Неудивительно, что Саша сбежал. Удивительно, что ему удалось добиться отмены неправомочного диагноза и получения жилья.

Наташа теперь живет у Саши, работает продавцом газет в Александро-Невской лавре. Но за годы жизни в ПНИ и ей пришлось пережить немало: психологическое давление администрации, попытки запретить ей даже видеться с Сашей. Теперь это в прошлом.

Александр и Наталья хотят создать семью – как и большинство обычных людей. Но над Натальей продолжает висеть угроза – окончательный вердикт о её дееспособности пока не вынесен. Прошла только комиссия в самом ПНИ – с положительным результатом. Однако предстоят ещё две.

— Сейчас я являюсь официальным доверенным лицом Наташи, — говорит Саша. – И имею право присутствовать на всех комиссиях, рассматривающих её дела, знакомиться с поставленными диагнозами.

Наташа живёт у меня дома – она вполне дееспособная. Когда она поселилась у меня, то стала гораздо лучше ориентироваться в городе, у неё хорошая зрительная память. Она пока не очень помнит названия многих улиц, но зрительно ориентируется так, что иногда уже сама меня ведёт.

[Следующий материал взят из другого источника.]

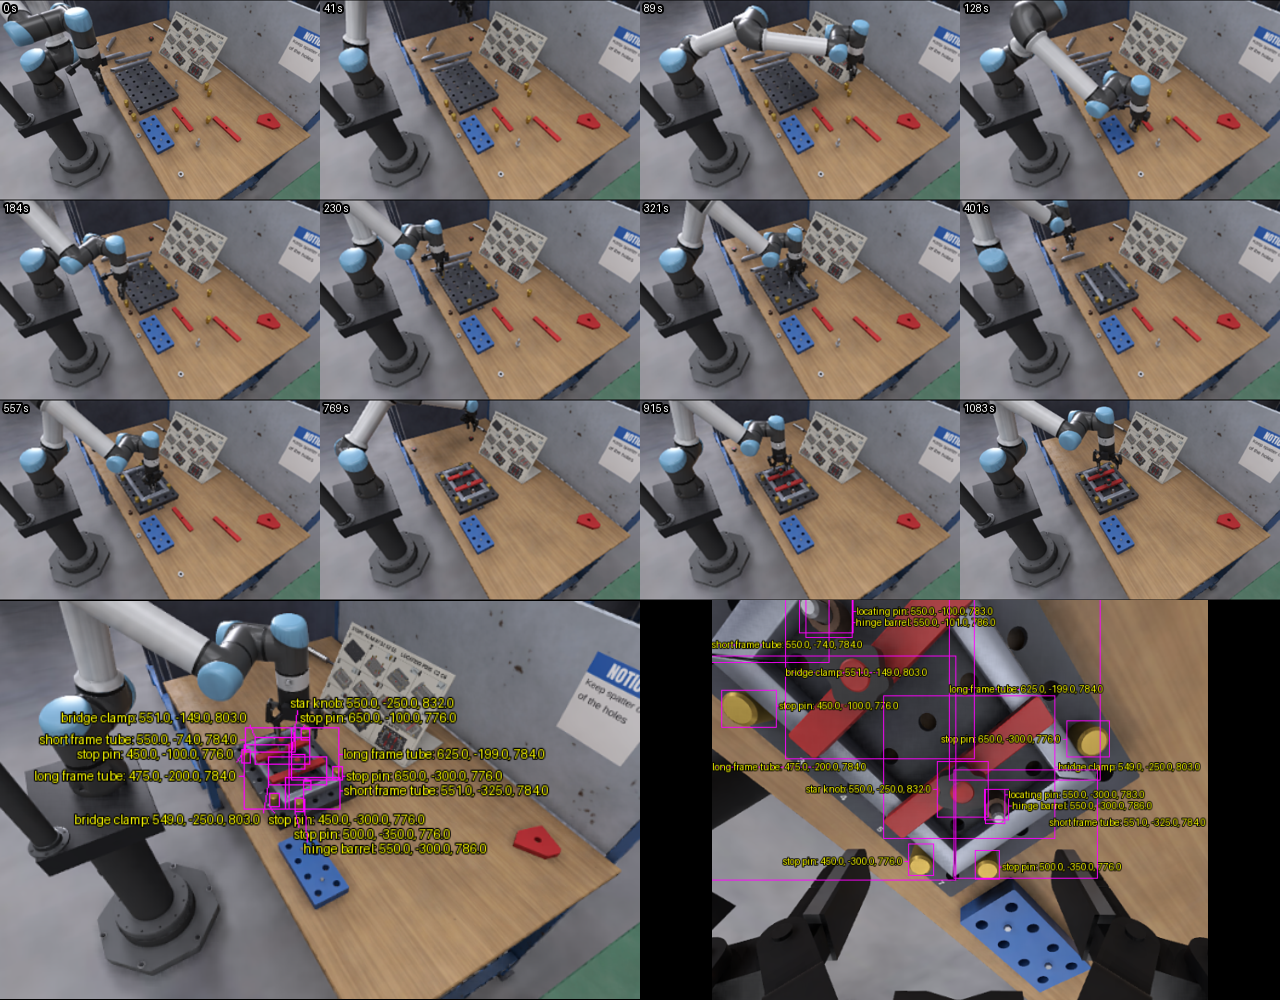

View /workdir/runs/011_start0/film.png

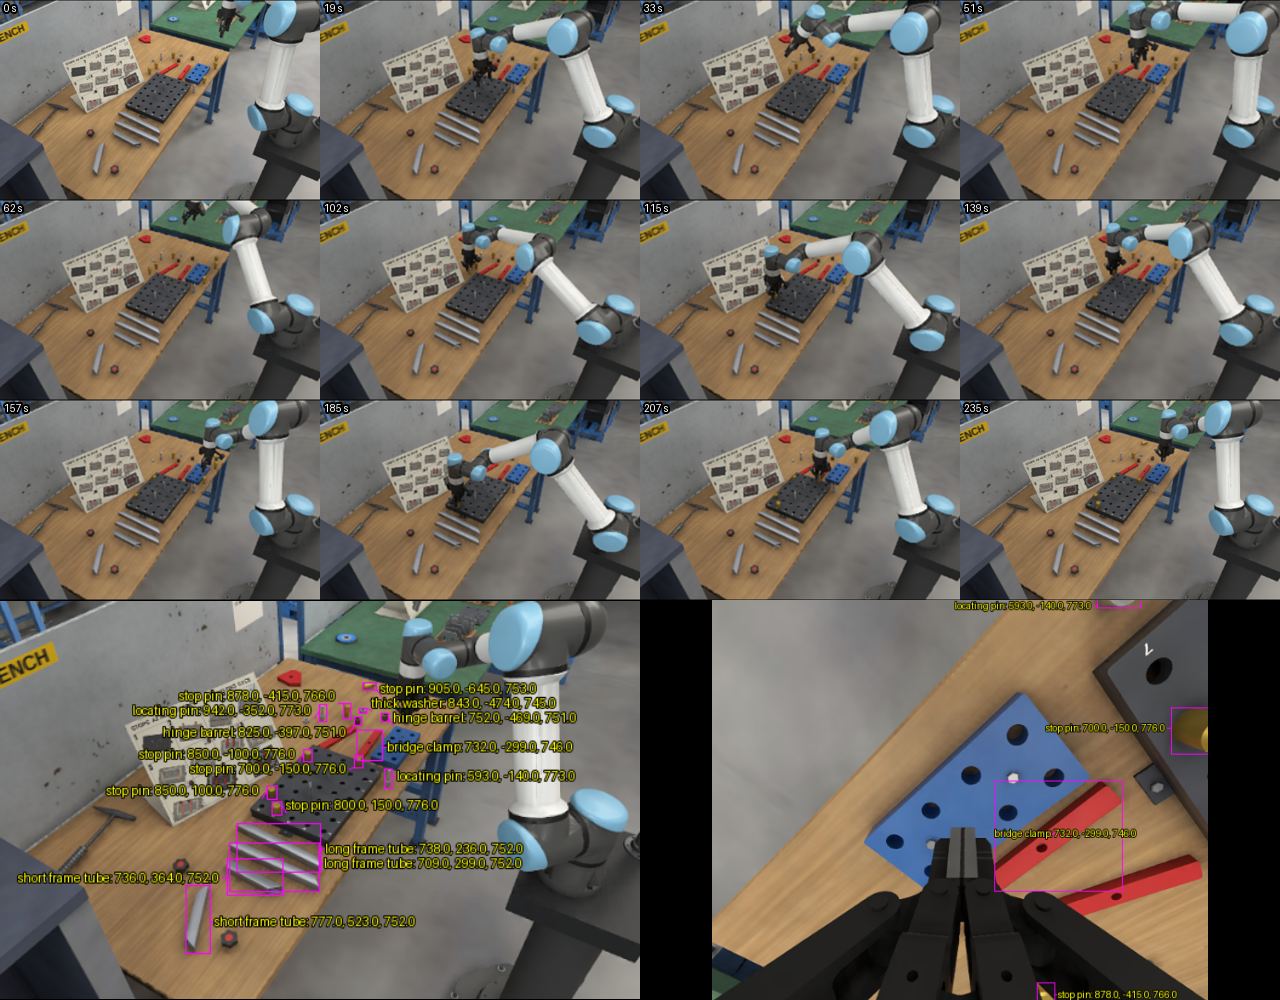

Работу она нашла с помощью благотворительной организации «Кедр». Работа ей нравится. А психиатры в ПНИ говорят, что я нарушаю права Наташи, оказываю на неё давление, влияю. Как я на неё влияю? В театры мы ходим, в кино, на концерты разные, подталкиваю её к тому, чтобы она училась чему-то. Это что, нарушение её прав?

*** 

Сколько в России тех, о ком не рассказали журналисты и кто до сих пор сидит в интернате с «удобным» для администрации диагнозом? Сколько в стенах психоневрологических стационаров людей, у которых нет друзей во внешнем мире? Когда система заботы о сиротах начнет работать нормально для всех – чтобы не пришлось журналистам и депутатам вытаскивать каждого по отдельности?

 

Фото: Людмила Разгон

От редакции. О проблемах детей в психоневрологических интернатах удалось докричаться до правительственного уровня. Их важность признала вице-премьер Ольга Голодец — после того, как ей показали документальный фильм Елены Погребижской «Мама, я убью тебя». (Что писала об этом режиссер, можно прочитать здесь.)  Возможно, на этой волне комиссии у Наташи, невесты Саши Прохорова, пройдут гладко. А что будет со всеми остальными, кто в таком же положении и кого некому вытащить прямо сейчас? И кому достанутся квартиры и другая государственная помощь, о которой эти сироты просто не знают?